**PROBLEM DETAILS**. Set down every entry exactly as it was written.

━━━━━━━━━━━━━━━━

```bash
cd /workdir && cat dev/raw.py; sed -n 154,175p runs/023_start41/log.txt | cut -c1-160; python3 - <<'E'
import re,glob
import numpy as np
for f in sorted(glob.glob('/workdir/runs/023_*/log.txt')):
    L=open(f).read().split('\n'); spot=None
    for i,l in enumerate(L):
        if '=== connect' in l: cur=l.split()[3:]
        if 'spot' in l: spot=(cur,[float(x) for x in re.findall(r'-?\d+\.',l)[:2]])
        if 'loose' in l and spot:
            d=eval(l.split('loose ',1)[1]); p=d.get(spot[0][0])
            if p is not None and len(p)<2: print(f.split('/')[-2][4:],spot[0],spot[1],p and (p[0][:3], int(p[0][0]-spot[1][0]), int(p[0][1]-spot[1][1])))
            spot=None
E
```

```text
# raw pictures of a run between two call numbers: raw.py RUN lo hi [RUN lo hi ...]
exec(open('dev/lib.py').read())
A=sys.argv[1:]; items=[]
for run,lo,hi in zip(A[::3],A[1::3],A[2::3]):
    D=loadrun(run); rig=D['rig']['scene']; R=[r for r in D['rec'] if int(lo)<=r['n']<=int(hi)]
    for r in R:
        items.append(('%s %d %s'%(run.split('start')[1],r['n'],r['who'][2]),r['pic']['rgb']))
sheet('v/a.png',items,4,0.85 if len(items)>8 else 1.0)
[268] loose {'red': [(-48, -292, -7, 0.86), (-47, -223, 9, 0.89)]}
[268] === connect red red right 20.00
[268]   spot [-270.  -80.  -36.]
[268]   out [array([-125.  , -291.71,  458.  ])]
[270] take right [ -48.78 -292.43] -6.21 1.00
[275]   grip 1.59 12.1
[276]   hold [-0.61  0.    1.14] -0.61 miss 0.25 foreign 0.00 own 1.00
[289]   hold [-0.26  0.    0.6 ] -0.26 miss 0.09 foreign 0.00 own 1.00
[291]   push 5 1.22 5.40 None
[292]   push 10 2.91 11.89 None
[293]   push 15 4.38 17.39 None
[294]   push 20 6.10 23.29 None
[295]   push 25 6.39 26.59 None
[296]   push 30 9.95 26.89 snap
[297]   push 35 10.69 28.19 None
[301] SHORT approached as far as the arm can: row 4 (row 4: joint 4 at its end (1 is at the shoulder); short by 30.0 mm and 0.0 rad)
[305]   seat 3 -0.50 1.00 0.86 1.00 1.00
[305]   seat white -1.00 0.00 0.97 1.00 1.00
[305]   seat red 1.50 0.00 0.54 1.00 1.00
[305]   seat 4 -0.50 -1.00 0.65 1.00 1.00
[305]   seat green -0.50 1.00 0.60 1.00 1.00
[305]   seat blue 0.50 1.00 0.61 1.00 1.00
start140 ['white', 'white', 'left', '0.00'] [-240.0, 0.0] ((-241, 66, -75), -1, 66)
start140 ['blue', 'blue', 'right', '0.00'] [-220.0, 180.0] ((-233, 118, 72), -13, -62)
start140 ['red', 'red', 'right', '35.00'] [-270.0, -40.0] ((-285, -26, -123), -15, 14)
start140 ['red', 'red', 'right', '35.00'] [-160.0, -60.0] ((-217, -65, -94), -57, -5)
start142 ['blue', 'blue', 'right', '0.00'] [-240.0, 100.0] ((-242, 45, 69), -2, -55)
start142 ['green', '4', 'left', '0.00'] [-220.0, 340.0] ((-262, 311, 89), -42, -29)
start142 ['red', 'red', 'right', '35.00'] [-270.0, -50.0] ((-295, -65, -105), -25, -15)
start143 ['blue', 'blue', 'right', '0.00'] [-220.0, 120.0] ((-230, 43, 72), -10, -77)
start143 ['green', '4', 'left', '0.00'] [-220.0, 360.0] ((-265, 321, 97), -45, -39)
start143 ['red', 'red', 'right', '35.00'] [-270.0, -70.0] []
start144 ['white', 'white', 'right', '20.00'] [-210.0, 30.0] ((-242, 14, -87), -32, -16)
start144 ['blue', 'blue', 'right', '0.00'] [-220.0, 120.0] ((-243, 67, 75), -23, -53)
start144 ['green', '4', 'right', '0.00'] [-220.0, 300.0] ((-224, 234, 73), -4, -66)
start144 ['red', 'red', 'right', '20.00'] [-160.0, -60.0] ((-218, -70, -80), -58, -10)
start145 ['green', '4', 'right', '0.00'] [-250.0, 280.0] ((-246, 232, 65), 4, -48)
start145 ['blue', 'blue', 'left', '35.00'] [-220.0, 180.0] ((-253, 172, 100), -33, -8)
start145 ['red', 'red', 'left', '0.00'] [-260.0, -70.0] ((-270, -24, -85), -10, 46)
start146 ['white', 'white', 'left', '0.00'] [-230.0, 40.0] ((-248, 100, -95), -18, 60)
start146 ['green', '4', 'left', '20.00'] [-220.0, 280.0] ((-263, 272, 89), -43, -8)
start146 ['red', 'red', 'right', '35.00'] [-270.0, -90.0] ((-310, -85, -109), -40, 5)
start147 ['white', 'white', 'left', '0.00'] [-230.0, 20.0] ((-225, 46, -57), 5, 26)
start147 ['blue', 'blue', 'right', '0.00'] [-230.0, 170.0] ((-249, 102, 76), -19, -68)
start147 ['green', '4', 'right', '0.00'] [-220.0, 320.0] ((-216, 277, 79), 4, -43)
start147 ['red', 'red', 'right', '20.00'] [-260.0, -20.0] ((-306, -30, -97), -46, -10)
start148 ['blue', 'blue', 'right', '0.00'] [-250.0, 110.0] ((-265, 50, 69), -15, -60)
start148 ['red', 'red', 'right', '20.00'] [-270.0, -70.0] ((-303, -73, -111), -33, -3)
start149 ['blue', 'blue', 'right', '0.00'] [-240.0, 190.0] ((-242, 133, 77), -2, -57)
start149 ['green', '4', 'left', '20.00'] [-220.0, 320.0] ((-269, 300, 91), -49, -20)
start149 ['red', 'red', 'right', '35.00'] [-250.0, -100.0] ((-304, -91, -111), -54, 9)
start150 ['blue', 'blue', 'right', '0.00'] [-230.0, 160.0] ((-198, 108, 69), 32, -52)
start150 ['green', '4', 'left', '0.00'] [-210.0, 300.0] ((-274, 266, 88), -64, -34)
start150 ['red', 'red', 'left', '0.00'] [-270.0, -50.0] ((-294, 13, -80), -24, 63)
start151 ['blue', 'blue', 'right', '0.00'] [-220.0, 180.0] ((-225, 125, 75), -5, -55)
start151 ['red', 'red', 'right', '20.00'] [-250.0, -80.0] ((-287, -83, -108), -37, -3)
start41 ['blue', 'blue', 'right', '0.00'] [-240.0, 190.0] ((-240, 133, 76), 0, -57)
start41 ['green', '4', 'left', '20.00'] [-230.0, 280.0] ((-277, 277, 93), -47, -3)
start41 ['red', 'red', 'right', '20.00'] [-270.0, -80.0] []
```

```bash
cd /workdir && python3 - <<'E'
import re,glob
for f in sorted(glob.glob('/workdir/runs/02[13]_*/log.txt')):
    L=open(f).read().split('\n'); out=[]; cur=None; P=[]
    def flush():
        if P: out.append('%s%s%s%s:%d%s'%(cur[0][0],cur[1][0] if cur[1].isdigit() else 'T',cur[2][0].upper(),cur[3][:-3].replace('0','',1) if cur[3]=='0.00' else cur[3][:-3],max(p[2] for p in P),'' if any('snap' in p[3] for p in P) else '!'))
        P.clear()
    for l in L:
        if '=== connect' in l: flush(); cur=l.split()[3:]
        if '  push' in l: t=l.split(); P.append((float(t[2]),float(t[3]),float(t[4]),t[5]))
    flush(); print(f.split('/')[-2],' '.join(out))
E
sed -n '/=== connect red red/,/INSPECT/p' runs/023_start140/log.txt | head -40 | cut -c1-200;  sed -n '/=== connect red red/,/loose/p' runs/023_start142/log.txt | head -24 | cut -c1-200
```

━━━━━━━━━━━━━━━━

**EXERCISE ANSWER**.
```bash
cd /workdir && cat dev/raw.py; sed -n 154,175p runs/023_start41/log.txt | cut -c1-160; python3 - <<'E'
import re,glob
import numpy as np
for f in sorted(glob.glob('/workdir/runs/023_*/log.txt')):
    L=open(f).read().split('\n'); spot=None
    for i,l in enumerate(L):
        if '=== connect' in l: cur=l.split()[3:]
        if 'spot' in l: spot=(cur,[float(x) for x in re.findall(r'-?\d+\.',l)[:2]])
        if 'loose' in l and spot:
            d=eval(l.split('loose ',1)[1]); p=d.get(spot[0][0])
            if p is not None and len(p)<2: print(f.split('/')[-2][4:],spot[0],spot[1],p and (p[0][:3], int(p[0][0]-spot[1][0]), int(p[0][1]-spot[1][1])))
            spot=None
E
```

```text
# raw pictures of a run between two call numbers: raw.py RUN lo hi [RUN lo hi ...]
exec(open('dev/lib.py').read())
A=sys.argv[1:]; items=[]
for run,lo,hi in zip(A[::3],A[1::3],A[2::3]):
    D=loadrun(run); rig=D['rig']['scene']; R=[r for r in D['rec'] if int(lo)<=r['n']<=int(hi)]
    for r in R:
        items.append(('%s %d %s'%(run.split('start')[1],r['n'],r['who'][2]),r['pic']['rgb']))
sheet('v/a.png',items,4,0.85 if len(items)>8 else 1.0)
[268] loose {'red': [(-48, -292, -7, 0.86), (-47, -223, 9, 0.89)]}
[268] === connect red red right 20.00
[268]   spot [-270.  -80.  -36.]
[268]   out [array([-125.  , -291.71,  458.  ])]
[270] take right [ -48.78 -292.43] -6.21 1.00
[275]   grip 1.59 12.1
[276]   hold [-0.61  0.    1.14] -0.61 miss 0.25 foreign 0.00 own 1.00
[289]   hold [-0.26  0.    0.6 ] -0.26 miss 0.09 foreign 0.00 own 1.00
[291]   push 5 1.22 5.40 None
[292]   push 10 2.91 11.89 None
[293]   push 15 4.38 17.39 None
[294]   push 20 6.10 23.29 None
[295]   push 25 6.39 26.59 None
[296]   push 30 9.95 26.89 snap
[297]   push 35 10.69 28.19 None
[301] SHORT approached as far as the arm can: row 4 (row 4: joint 4 at its end (1 is at the shoulder); short by 30.0 mm and 0.0 rad)
[305]   seat 3 -0.50 1.00 0.86 1.00 1.00
[305]   seat white -1.00 0.00 0.97 1.00 1.00
[305]   seat red 1.50 0.00 0.54 1.00 1.00
[305]   seat 4 -0.50 -1.00 0.65 1.00 1.00
[305]   seat green -0.50 1.00 0.60 1.00 1.00
[305]   seat blue 0.50 1.00 0.61 1.00 1.00
start140 ['white', 'white', 'left', '0.00'] [-240.0, 0.0] ((-241, 66, -75), -1, 66)
start140 ['blue', 'blue', 'right', '0.00'] [-220.0, 180.0] ((-233, 118, 72), -13, -62)
start140 ['red', 'red', 'right', '35.00'] [-270.0, -40.0] ((-285, -26, -123), -15, 14)
start140 ['red', 'red', 'right', '35.00'] [-160.0, -60.0] ((-217, -65, -94), -57, -5)
start142 ['blue', 'blue', 'right', '0.00'] [-240.0, 100.0] ((-242, 45, 69), -2, -55)
start142 ['green', '4', 'left', '0.00'] [-220.0, 340.0] ((-262, 311, 89), -42, -29)
start142 ['red', 'red', 'right', '35.00'] [-270.0, -50.0] ((-295, -65, -105), -25, -15)
start143 ['blue', 'blue', 'right', '0.00'] [-220.0, 120.0] ((-230, 43, 72), -10, -77)
start143 ['green', '4', 'left', '0.00'] [-220.0, 360.0] ((-265, 321, 97), -45, -39)
start143 ['red', 'red', 'right', '35.00'] [-270.0, -70.0] []
start144 ['white', 'white', 'right', '20.00'] [-210.0, 30.0] ((-242, 14, -87), -32, -16)
start144 ['blue', 'blue', 'right', '0.00'] [-220.0, 120.0] ((-243, 67, 75), -23, -53)
start144 ['green', '4', 'right', '0.00'] [-220.0, 300.0] ((-224, 234, 73), -4, -66)
start144 ['red', 'red', 'right', '20.00'] [-160.0, -60.0] ((-218, -70, -80), -58, -10)
start145 ['green', '4', 'right', '0.00'] [-250.0, 280.0] ((-246, 232, 65), 4, -48)
start145 ['blue', 'blue', 'left', '35.00'] [-220.0, 180.0] ((-253, 172, 100), -33, -8)
start145 ['red', 'red', 'left', '0.00'] [-260.0, -70.0] ((-270, -24, -85), -10, 46)
start146 ['white', 'white', 'left', '0.00'] [-230.0, 40.0] ((-248, 100, -95), -18, 60)
start146 ['green', '4', 'left', '20.00'] [-220.0, 280.0] ((-263, 272, 89), -43, -8)
start146 ['red', 'red', 'right', '35.00'] [-270.0, -90.0] ((-310, -85, -109), -40, 5)
start147 ['white', 'white', 'left', '0.00'] [-230.0, 20.0] ((-225, 46, -57), 5, 26)
start147 ['blue', 'blue', 'right', '0.00'] [-230.0, 170.0] ((-249, 102, 76), -19, -68)
start147 ['green', '4', 'right', '0.00'] [-220.0, 320.0] ((-216, 277, 79), 4, -43)
start147 ['red', 'red', 'right', '20.00'] [-260.0, -20.0] ((-306, -30, -97), -46, -10)
start148 ['blue', 'blue', 'right', '0.00'] [-250.0, 110.0] ((-265, 50, 69), -15, -60)
start148 ['red', 'red', 'right', '20.00'] [-270.0, -70.0] ((-303, -73, -111), -33, -3)
start149 ['blue', 'blue', 'right', '0.00'] [-240.0, 190.0] ((-242, 133, 77), -2, -57)
start149 ['green', '4', 'left', '20.00'] [-220.0, 320.0] ((-269, 300, 91), -49, -20)
start149 ['red', 'red', 'right', '35.00'] [-250.0, -100.0] ((-304, -91, -111), -54, 9)
start150 ['blue', 'blue', 'right', '0.00'] [-230.0, 160.0] ((-198, 108, 69), 32, -52)
start150 ['green', '4', 'left', '0.00'] [-210.0, 300.0] ((-274, 266, 88), -64, -34)
start150 ['red', 'red', 'left', '0.00'] [-270.0, -50.0] ((-294, 13, -80), -24, 63)
start151 ['blue', 'blue', 'right', '0.00'] [-220.0, 180.0] ((-225, 125, 75), -5, -55)
start151 ['red', 'red', 'right', '20.00'] [-250.0, -80.0] ((-287, -83, -108), -37, -3)
start41 ['blue', 'blue', 'right', '0.00'] [-240.0, 190.0] ((-240, 133, 76), 0, -57)
start41 ['green', '4', 'left', '20.00'] [-230.0, 280.0] ((-277, 277, 93), -47, -3)
start41 ['red', 'red', 'right', '20.00'] [-270.0, -80.0] []
```

```bash
cd /workdir && python3 - <<'E'
import re,glob
for f in sorted(glob.glob('/workdir/runs/02[13]_*/log.txt')):
    L=open(f).read().split('\n'); out=[]; cur=None; P=[]
    def flush():
        if P: out.append('%s%s%s%s:%d%s'%(cur[0][0],cur[1][0] if cur[1].isdigit() else 'T',cur[2][0].upper(),cur[3][:-3].replace('0','',1) if cur[3]=='0.00' else cur[3][:-3],max(p[2] for p in P),'' if any('snap' in p[3] for p in P) else '!'))
        P.clear()
    for l in L:
        if '=== connect' in l: flush(); cur=l.split()[3:]
        if '  push' in l: t=l.split(); P.append((float(t[2]),float(t[3]),float(t[4]),t[5]))
    flush(); print(f.split('/')[-2],' '.join(out))
E
sed -n '/=== connect red red/,/INSPECT/p' runs/023_start140/log.txt | head -40 | cut -c1-200;  sed -n '/=== connect red red/,/loose/p' runs/023_start142/log.txt | head -24 | cut -c1-200
```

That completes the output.